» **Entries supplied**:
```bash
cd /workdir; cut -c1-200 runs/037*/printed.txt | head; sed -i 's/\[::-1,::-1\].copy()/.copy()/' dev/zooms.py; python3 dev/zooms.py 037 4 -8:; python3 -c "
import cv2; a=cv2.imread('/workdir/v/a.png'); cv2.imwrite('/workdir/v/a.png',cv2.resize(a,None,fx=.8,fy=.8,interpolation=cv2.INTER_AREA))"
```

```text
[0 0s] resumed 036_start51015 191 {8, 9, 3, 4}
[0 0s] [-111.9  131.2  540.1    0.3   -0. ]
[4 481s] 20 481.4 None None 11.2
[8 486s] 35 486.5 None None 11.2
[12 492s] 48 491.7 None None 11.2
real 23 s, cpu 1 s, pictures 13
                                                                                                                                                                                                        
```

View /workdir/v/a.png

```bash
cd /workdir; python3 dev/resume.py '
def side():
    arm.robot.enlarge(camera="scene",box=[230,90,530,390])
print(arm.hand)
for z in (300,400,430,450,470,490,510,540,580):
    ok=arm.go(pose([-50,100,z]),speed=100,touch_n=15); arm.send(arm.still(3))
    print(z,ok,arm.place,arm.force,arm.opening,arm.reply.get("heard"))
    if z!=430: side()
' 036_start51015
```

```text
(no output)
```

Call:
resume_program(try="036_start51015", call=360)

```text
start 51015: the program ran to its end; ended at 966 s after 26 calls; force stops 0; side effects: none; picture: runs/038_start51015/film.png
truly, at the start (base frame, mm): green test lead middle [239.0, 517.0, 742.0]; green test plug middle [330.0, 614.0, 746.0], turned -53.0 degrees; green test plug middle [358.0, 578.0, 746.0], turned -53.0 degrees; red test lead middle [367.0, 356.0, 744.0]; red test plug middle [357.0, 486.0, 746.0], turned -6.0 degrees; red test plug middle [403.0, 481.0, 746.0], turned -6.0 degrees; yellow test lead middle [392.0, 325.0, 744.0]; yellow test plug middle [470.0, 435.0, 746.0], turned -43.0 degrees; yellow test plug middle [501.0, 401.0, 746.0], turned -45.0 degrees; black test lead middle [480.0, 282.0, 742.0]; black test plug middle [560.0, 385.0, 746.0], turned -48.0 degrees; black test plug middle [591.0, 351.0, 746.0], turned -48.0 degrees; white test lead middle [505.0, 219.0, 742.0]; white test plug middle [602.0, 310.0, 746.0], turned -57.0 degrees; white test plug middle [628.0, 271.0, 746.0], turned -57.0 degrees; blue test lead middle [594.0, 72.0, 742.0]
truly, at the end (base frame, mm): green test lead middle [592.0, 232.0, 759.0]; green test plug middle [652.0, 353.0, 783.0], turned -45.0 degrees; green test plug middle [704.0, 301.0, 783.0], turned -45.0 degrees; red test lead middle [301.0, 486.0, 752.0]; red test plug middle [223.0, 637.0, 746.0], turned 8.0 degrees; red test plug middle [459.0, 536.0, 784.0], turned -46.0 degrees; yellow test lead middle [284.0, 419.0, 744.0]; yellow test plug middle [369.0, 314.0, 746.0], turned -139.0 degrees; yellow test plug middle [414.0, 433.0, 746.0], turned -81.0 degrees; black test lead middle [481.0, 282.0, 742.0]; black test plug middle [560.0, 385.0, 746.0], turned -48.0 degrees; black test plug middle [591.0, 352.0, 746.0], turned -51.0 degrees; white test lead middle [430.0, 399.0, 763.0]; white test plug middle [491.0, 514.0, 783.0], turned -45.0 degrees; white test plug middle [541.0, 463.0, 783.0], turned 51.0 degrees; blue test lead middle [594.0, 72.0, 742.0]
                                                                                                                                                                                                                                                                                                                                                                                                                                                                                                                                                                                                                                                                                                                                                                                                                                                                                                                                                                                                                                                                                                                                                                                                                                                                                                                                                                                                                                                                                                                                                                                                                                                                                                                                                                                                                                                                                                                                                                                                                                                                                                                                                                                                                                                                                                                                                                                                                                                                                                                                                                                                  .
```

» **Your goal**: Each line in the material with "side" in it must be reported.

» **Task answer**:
def side():
    if z!=430: side()
start 51015: the program ran to its end; ended at 966 s after 26 calls; force stops 0; side effects: none; picture: runs/038_start51015/film.png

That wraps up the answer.